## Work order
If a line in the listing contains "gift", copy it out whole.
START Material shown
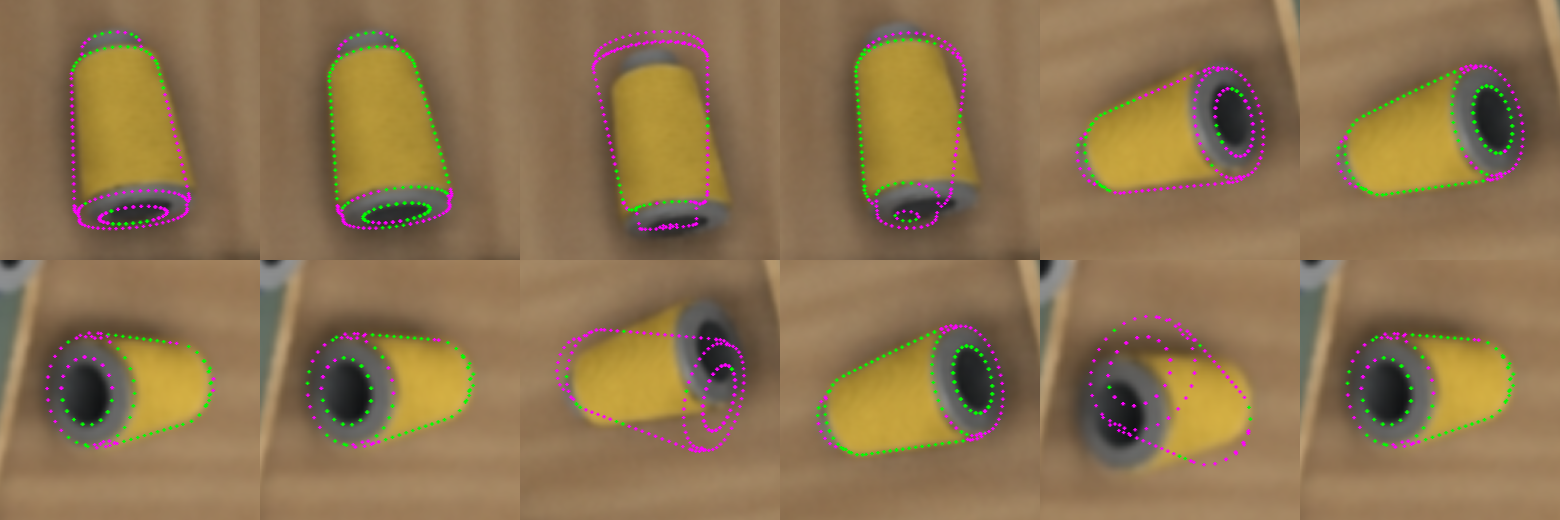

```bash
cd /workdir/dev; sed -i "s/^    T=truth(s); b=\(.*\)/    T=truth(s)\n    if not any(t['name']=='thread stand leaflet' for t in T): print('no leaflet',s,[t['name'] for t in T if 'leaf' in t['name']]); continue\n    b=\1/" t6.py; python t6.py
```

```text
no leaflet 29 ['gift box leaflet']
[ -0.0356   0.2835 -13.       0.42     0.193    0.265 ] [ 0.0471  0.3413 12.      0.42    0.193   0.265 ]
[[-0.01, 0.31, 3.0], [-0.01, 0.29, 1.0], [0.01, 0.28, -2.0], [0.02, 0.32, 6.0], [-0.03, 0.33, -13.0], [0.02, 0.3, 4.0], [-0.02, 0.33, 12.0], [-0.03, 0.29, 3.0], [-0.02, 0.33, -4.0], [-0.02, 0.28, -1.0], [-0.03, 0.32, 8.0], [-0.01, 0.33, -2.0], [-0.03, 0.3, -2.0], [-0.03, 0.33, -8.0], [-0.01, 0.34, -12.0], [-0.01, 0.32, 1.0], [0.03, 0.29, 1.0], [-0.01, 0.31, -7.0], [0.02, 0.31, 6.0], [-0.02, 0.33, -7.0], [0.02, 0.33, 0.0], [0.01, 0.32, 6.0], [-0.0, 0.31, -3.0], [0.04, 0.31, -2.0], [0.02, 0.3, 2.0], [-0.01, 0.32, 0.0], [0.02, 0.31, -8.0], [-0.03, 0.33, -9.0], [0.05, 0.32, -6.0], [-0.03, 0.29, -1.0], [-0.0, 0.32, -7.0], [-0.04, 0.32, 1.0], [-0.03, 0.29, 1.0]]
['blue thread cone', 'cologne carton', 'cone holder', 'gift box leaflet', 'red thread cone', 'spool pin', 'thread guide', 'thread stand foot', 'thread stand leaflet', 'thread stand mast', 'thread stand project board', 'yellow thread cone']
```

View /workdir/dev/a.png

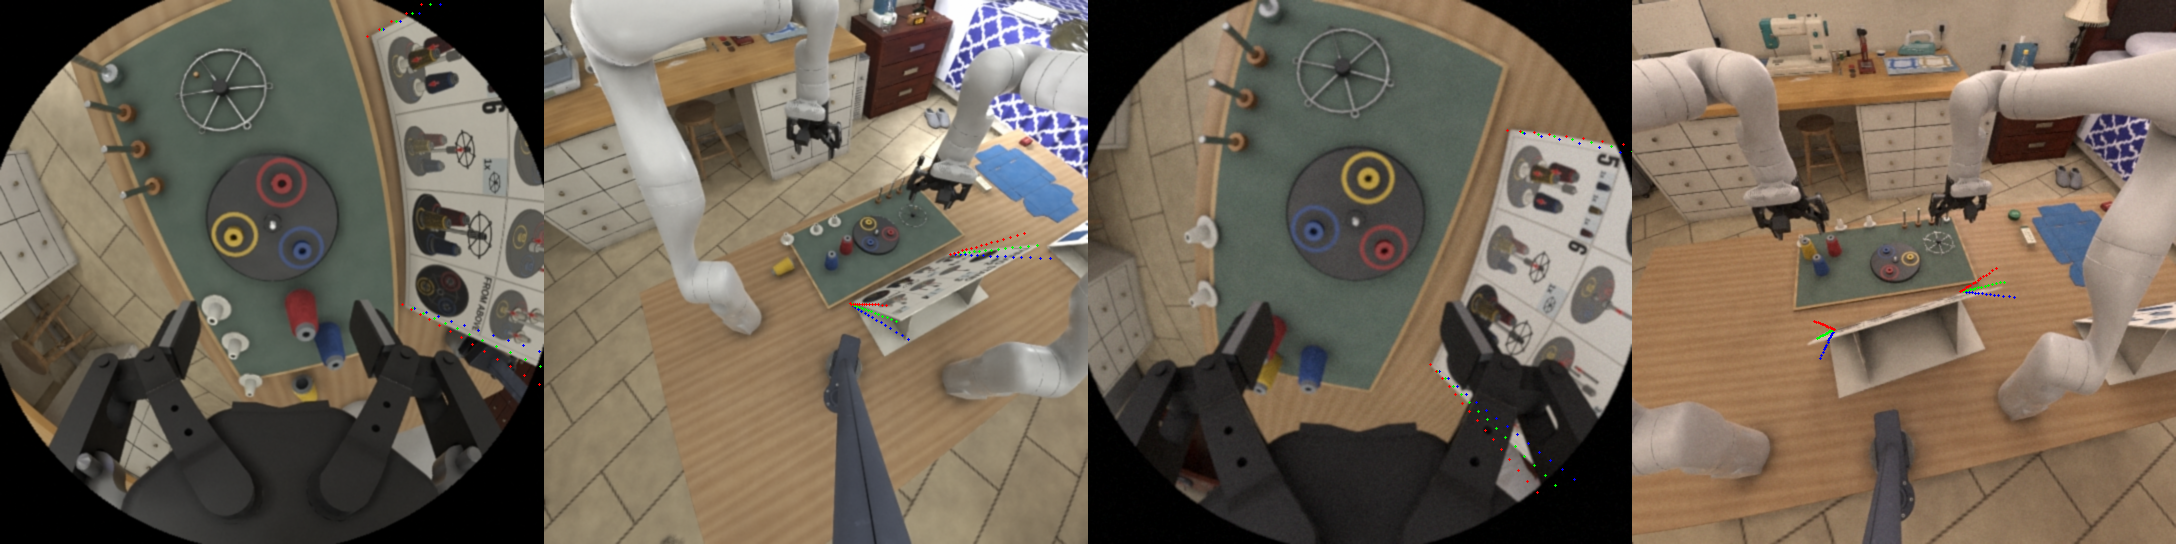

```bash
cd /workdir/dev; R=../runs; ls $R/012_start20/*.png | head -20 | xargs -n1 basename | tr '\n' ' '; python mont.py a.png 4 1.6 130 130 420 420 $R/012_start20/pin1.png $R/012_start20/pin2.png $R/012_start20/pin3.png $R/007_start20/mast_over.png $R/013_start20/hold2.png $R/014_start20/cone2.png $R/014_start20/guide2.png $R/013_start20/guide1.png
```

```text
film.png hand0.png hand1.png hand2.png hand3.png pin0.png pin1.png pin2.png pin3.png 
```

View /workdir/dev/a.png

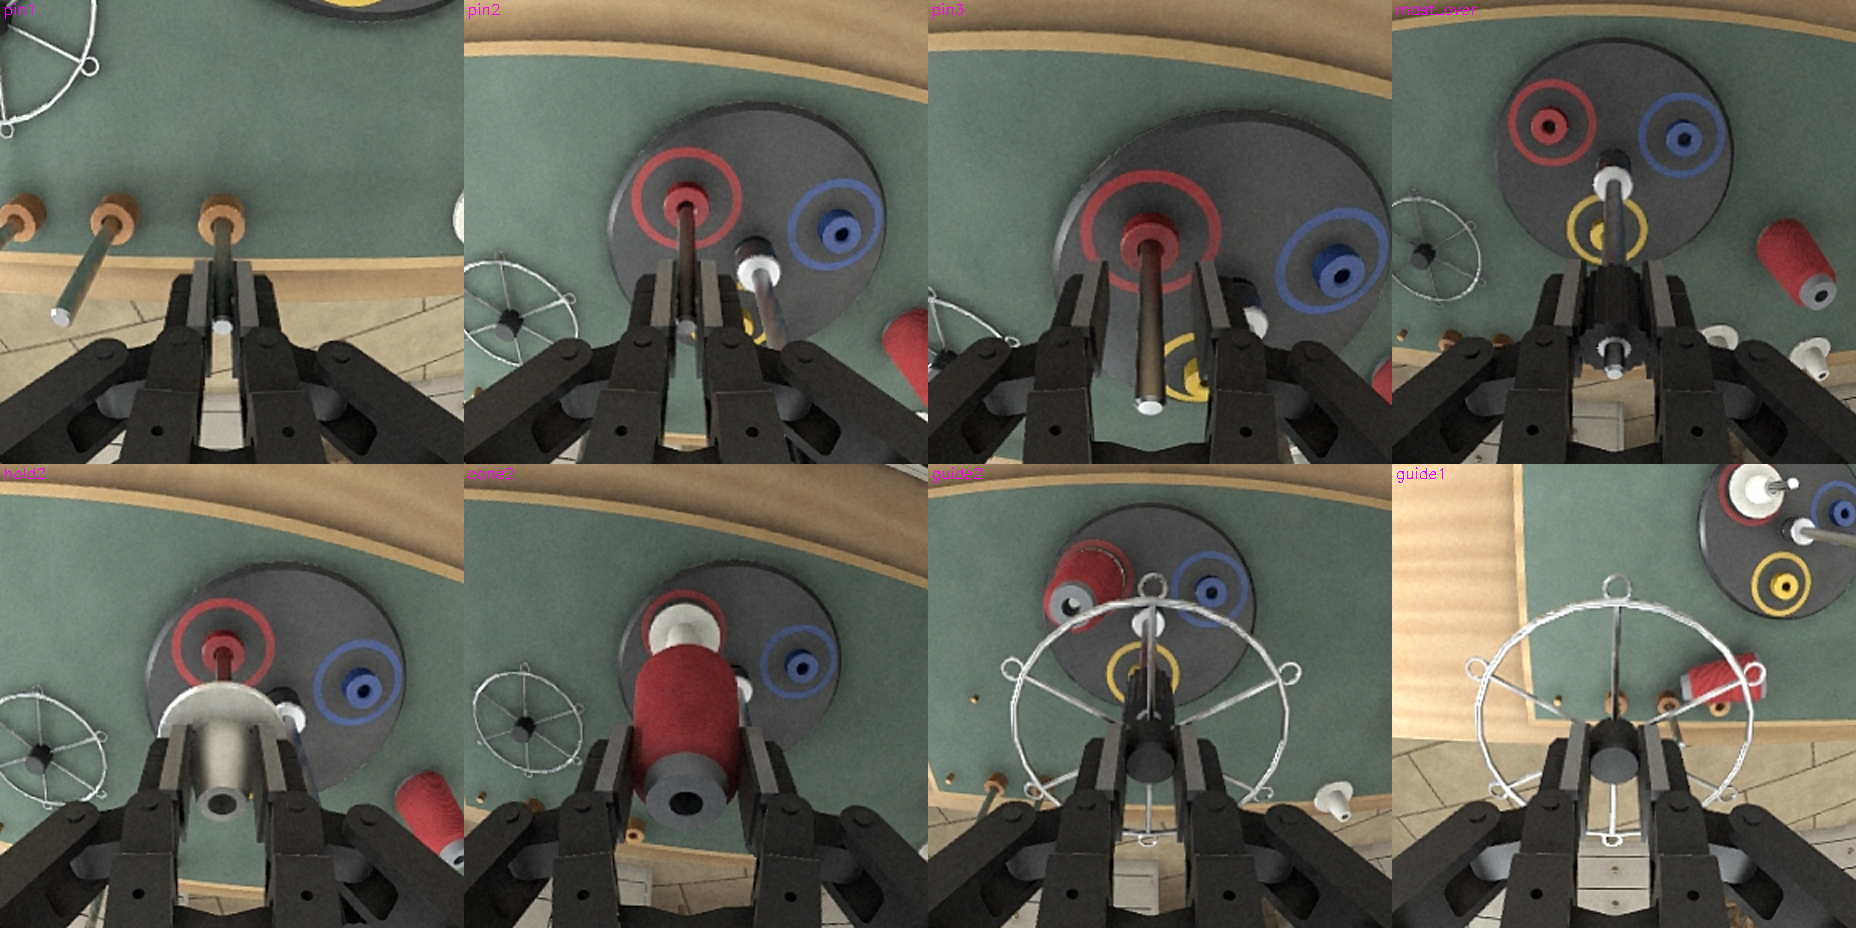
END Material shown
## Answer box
no leaflet 29 ['gift box leaflet']
['blue thread cone', 'cologne carton', 'cone holder', 'gift box leaflet', 'red thread cone', 'spool pin', 'thread guide', 'thread stand foot', 'thread stand leaflet', 'thread stand mast', 'thread stand project board', 'yellow thread cone']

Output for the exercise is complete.